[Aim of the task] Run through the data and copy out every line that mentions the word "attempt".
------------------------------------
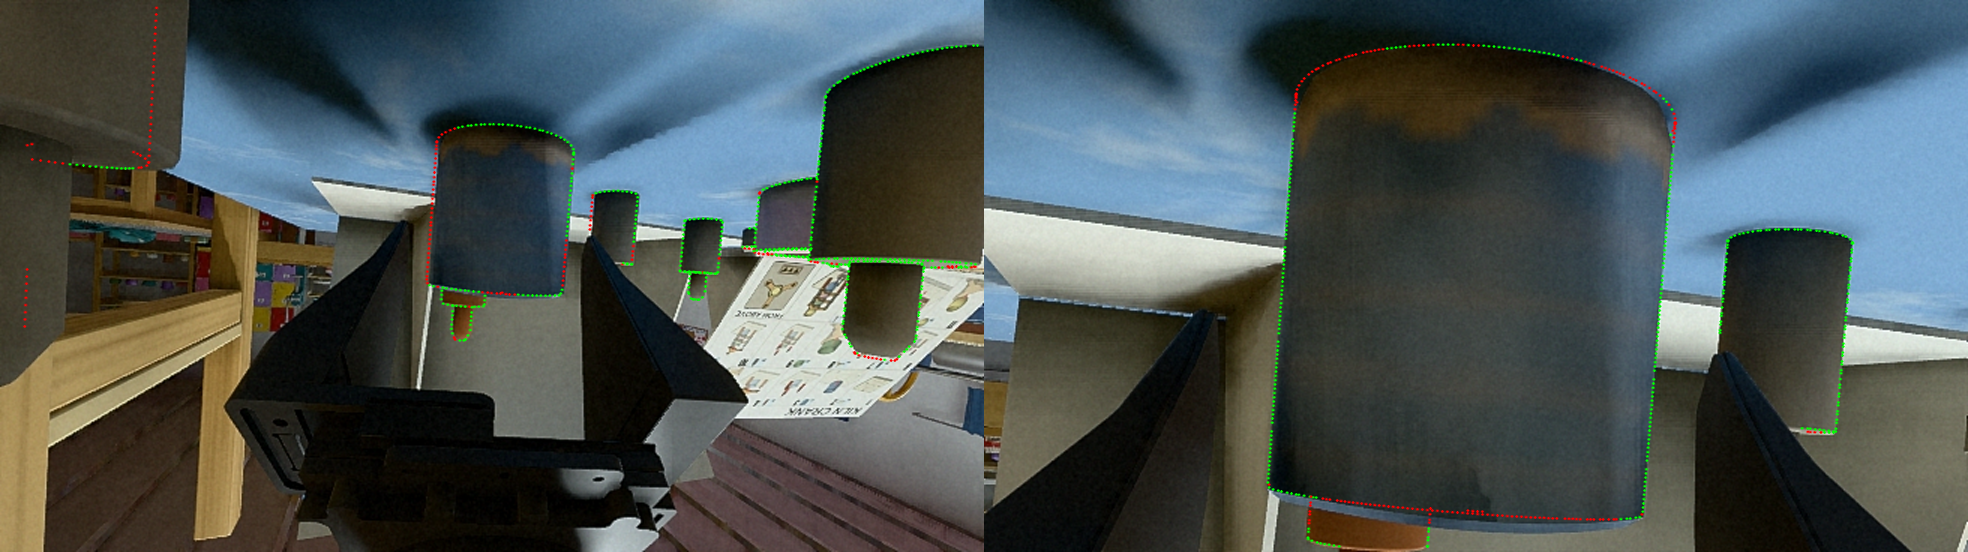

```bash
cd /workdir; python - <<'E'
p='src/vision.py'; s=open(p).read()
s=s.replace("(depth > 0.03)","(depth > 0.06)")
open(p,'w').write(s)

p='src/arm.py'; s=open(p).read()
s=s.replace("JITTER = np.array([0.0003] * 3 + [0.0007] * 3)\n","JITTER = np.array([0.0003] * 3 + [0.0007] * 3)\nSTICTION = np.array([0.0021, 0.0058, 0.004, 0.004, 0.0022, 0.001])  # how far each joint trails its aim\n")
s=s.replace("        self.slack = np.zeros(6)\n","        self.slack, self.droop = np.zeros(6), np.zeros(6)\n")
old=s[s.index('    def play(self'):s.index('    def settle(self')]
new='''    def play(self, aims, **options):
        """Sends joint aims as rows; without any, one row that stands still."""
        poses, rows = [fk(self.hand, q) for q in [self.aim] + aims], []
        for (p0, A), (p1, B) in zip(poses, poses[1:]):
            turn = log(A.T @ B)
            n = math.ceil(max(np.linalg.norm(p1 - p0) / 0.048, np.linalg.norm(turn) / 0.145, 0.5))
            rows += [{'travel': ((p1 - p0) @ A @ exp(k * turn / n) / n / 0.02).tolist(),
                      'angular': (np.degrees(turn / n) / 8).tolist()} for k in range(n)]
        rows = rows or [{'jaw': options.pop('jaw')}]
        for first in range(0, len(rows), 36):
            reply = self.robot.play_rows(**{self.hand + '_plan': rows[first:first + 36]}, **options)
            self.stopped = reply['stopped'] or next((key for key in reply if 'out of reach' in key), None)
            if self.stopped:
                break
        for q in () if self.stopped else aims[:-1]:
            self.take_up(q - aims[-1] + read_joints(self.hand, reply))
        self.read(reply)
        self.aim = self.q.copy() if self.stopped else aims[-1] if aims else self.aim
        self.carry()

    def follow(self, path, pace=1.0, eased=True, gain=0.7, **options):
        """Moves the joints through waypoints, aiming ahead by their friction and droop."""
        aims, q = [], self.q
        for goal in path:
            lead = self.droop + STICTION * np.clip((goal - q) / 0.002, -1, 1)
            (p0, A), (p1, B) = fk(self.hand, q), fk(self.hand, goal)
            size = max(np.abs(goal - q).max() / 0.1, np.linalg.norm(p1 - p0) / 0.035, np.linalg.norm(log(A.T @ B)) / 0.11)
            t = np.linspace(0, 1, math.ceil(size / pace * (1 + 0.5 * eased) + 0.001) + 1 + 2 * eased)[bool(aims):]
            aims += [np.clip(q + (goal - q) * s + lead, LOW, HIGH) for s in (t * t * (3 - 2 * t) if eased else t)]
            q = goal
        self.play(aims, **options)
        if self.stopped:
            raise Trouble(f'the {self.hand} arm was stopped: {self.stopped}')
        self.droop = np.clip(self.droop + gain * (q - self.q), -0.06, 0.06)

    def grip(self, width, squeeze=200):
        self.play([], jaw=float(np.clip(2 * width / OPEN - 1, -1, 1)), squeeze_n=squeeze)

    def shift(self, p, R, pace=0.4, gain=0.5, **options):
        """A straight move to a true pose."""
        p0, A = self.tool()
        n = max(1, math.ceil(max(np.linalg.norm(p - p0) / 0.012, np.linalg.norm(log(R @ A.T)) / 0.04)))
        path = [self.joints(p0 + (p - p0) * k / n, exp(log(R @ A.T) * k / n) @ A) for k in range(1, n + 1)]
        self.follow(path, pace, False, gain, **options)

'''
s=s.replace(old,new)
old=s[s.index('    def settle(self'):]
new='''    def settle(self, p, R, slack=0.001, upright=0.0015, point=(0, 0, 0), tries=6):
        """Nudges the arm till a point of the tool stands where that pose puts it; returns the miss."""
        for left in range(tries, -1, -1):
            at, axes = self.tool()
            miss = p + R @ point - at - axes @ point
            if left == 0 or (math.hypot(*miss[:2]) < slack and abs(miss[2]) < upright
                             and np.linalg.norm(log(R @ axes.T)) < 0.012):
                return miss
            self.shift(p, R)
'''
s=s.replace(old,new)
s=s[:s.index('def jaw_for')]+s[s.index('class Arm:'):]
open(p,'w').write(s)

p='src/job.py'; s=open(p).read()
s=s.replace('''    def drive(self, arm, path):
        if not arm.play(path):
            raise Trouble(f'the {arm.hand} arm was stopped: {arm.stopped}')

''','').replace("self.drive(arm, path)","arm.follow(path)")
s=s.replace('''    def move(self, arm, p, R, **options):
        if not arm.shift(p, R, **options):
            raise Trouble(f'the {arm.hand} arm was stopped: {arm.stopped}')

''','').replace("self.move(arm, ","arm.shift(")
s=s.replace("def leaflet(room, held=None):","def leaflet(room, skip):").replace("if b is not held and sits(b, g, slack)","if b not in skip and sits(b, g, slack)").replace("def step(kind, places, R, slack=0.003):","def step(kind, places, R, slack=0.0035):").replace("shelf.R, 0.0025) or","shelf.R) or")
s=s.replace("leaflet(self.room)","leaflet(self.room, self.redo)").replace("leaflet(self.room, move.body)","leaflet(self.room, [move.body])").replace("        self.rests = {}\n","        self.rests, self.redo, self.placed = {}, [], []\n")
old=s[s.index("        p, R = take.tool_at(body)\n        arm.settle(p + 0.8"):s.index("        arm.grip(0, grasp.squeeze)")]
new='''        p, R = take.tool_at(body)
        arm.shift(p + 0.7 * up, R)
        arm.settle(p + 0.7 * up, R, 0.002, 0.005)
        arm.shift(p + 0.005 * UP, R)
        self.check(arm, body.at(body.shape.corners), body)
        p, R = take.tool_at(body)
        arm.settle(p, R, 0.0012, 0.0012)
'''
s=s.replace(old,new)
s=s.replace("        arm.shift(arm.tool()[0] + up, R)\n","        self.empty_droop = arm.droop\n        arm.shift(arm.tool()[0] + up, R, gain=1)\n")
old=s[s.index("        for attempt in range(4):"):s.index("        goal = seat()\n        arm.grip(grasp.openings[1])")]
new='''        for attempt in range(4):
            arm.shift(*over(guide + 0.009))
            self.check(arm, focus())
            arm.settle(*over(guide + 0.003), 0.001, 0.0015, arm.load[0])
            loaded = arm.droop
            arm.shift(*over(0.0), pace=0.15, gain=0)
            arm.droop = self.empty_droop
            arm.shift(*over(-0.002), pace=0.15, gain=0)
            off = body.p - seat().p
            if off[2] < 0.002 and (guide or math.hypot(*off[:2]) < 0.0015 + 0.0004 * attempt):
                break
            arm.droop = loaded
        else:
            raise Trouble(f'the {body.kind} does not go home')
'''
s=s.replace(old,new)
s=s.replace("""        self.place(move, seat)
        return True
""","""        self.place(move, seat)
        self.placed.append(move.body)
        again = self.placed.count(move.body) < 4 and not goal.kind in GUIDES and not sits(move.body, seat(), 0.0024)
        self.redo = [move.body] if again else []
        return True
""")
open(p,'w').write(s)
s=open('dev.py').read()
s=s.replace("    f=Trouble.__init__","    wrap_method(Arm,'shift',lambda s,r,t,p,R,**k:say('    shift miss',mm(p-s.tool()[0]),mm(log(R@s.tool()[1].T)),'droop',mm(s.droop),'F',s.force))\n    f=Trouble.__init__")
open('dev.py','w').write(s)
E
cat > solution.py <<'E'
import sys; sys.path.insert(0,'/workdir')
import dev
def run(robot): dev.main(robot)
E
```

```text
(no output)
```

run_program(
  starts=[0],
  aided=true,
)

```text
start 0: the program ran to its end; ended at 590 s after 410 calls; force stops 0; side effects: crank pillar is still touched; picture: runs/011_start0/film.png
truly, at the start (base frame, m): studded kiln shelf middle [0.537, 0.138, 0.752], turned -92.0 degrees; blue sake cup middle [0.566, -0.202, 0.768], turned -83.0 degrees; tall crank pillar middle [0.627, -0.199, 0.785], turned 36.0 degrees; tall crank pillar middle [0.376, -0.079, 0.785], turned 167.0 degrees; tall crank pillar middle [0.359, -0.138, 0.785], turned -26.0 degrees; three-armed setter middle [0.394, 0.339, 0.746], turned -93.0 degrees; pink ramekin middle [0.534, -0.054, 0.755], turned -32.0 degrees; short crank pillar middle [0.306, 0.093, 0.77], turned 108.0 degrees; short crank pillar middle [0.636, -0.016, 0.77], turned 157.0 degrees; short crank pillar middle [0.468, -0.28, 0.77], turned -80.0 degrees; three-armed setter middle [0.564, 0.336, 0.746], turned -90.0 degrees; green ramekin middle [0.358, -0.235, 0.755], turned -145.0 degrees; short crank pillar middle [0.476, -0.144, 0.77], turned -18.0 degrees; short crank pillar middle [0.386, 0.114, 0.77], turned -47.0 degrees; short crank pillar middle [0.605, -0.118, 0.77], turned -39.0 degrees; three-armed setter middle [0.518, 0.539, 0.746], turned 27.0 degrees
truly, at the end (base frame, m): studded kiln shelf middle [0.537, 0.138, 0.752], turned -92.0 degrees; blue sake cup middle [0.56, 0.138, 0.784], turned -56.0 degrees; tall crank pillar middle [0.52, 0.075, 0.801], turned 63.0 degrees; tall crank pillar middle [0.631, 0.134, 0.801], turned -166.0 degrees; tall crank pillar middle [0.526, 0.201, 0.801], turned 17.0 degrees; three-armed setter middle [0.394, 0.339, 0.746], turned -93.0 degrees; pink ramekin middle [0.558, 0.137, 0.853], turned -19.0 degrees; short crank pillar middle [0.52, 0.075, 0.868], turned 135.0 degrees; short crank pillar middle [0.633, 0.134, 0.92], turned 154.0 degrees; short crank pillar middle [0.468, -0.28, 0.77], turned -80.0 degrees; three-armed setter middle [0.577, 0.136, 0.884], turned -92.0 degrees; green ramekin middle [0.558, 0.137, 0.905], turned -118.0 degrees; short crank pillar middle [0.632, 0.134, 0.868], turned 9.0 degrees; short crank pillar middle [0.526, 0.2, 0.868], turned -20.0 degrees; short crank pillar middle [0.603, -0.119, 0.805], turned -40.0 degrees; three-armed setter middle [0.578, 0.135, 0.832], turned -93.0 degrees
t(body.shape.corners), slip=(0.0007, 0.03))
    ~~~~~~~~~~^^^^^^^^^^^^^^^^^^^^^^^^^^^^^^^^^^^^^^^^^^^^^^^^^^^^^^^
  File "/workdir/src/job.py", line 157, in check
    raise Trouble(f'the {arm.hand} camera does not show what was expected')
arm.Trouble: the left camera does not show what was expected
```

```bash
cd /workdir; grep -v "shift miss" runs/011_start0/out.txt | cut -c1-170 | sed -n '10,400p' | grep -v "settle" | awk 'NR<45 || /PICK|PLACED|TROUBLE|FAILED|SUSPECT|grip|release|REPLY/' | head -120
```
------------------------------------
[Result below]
old=s[s.index("        for attempt in range(4):"):s.index("        goal = seat()\n        arm.grip(grasp.openings[1])")]
new='''        for attempt in range(4):
            if off[2] < 0.002 and (guide or math.hypot(*off[:2]) < 0.0015 + 0.0004 * attempt):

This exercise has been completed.